Culture, and the attitudes of men are another obstacle women face in their battle to establish their rights. In Badakhshan, all women must seek the permission of their husband before seeing a doctor while some men will not allow their wives to see a doctor under any circumstances.
In a country where four out of every five women are illiterate, the need to educate is perhaps the most pressing of all. Significant achievements have been made, but in the more violent southern and eastern provinces, the policy is under serious threat.
As Taliban insurgents and other conservative forces have strengthened over the past two years, schools have been burned down, female teachers killed and the parents of thousands of children terrorised into keeping them out of school.
This is a scream to the international community to say, ‘look how much we are suffering and no one is here to help us’.
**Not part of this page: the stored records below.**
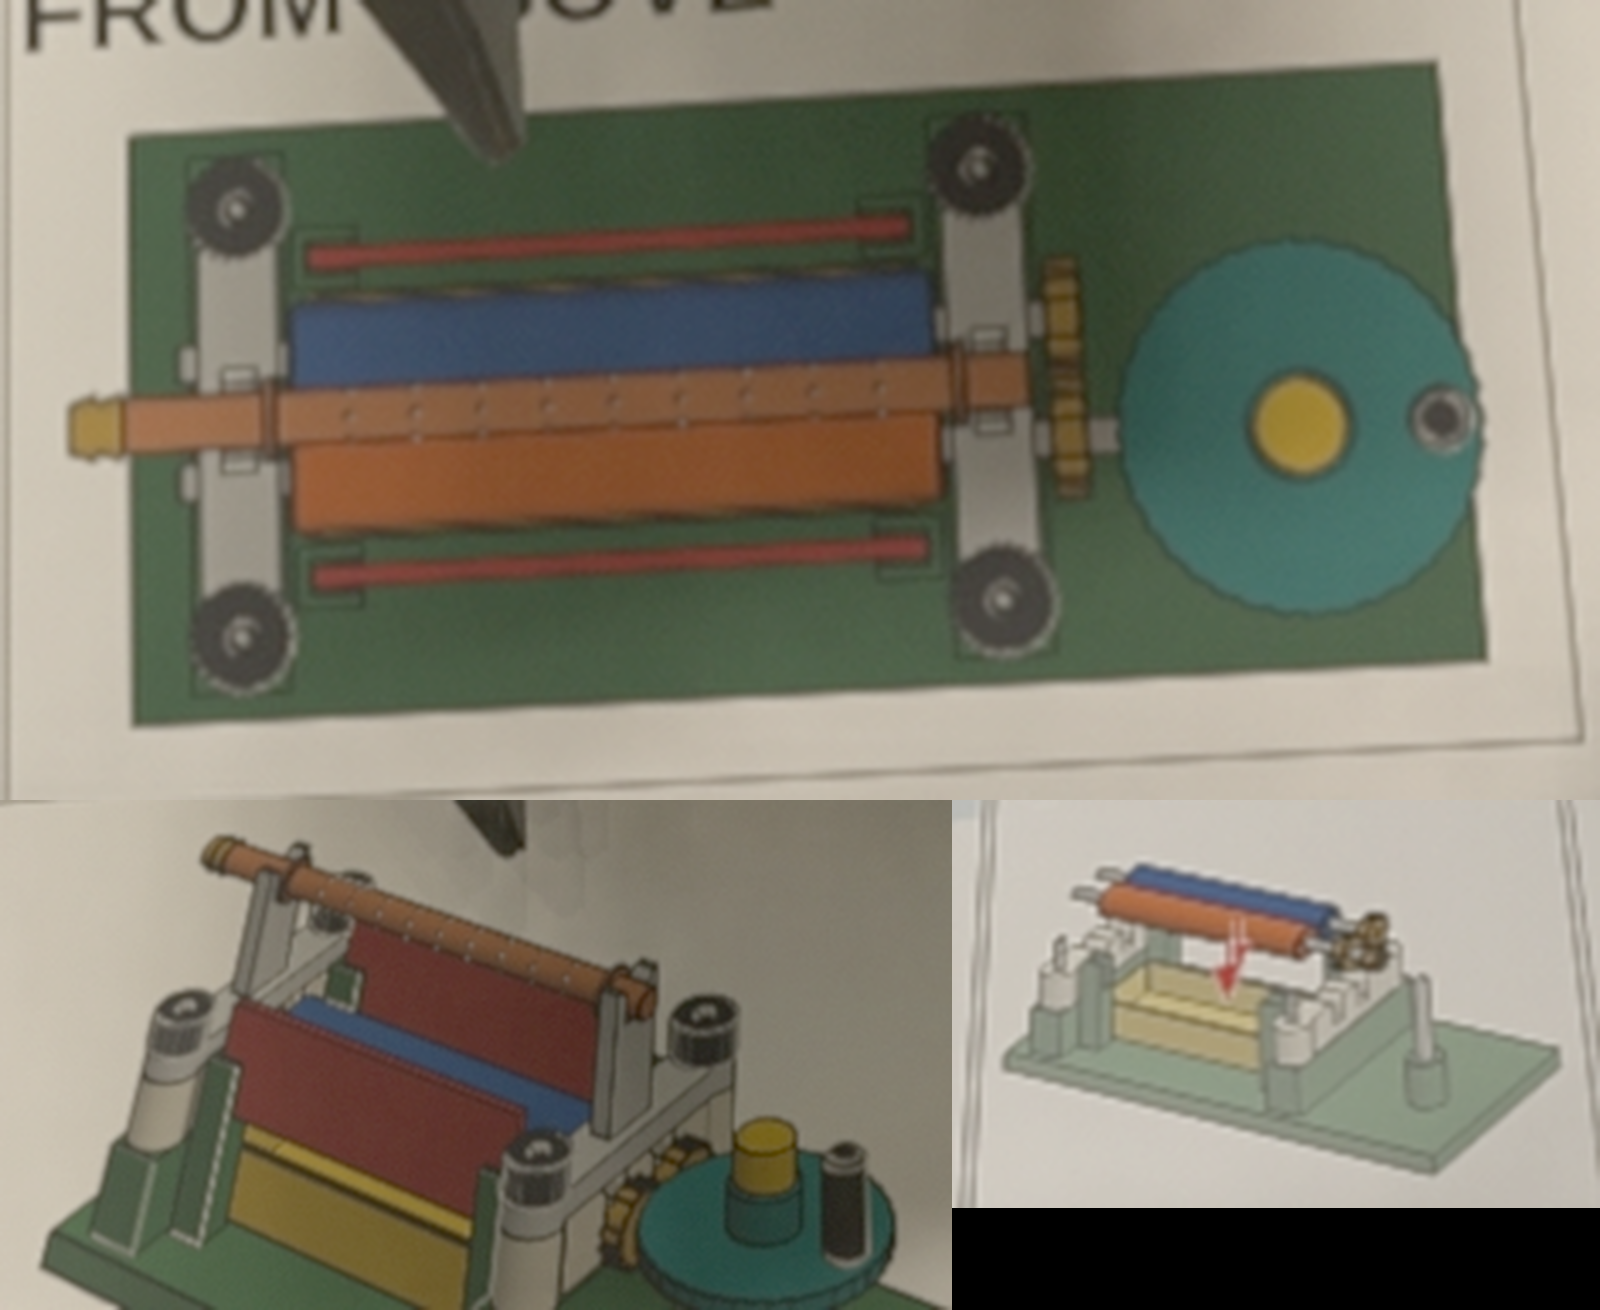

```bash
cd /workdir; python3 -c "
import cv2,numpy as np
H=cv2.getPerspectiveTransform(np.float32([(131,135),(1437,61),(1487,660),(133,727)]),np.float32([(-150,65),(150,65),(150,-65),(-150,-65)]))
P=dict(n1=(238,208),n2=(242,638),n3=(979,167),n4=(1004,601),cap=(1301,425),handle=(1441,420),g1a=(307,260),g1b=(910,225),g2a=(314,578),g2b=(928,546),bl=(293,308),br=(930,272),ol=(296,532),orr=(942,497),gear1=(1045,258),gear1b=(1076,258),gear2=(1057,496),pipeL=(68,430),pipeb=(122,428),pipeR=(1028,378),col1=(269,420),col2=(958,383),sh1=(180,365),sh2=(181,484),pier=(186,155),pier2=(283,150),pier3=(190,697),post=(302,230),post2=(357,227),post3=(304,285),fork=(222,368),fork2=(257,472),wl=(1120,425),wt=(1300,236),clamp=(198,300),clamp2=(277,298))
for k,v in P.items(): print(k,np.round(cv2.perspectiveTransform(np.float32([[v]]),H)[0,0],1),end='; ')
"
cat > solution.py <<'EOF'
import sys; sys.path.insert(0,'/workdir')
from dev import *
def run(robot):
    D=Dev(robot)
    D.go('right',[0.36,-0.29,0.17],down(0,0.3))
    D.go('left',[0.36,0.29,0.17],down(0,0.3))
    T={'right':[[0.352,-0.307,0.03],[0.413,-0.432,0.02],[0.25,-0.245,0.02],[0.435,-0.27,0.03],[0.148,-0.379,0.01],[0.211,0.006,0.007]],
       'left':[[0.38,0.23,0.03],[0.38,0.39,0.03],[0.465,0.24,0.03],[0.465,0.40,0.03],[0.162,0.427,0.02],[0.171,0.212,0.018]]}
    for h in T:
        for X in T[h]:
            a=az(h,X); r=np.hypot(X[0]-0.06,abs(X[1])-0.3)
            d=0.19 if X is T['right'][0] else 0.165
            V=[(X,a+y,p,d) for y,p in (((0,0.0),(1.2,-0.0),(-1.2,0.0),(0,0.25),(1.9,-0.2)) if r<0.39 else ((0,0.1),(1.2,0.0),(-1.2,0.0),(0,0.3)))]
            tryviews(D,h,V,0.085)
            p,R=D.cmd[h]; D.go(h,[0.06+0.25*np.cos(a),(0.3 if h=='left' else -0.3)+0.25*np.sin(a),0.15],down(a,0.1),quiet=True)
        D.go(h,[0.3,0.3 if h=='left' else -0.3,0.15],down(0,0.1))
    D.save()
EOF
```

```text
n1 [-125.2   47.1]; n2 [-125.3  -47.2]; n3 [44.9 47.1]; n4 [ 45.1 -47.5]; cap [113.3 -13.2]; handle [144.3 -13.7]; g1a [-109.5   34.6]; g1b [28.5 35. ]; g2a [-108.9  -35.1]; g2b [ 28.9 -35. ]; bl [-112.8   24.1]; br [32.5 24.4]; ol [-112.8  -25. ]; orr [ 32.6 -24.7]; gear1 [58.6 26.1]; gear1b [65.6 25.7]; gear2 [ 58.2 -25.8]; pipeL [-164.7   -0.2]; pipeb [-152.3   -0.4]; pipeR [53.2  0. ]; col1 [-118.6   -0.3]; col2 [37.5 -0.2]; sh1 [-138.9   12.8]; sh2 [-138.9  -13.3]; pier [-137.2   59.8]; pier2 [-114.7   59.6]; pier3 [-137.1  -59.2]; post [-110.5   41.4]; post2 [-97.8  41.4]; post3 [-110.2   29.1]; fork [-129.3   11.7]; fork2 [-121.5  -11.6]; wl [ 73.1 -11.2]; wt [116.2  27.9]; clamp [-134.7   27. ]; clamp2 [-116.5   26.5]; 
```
Horia Mossadeq, Afghan women’s rights activist
It is not just the militants that leave women and girls cowering at home. Rates of domestic violence continue to rise in a country traumatised by decades of conflict. Early marriage remains common and honour killings continue largely unchecked while self-immolation remains the last refuge of the desperate.
To borrow the words of Horia Mossadeq, this film is “a scream to the international community to say, ‘look how much we are suffering and no one is here to help us’.”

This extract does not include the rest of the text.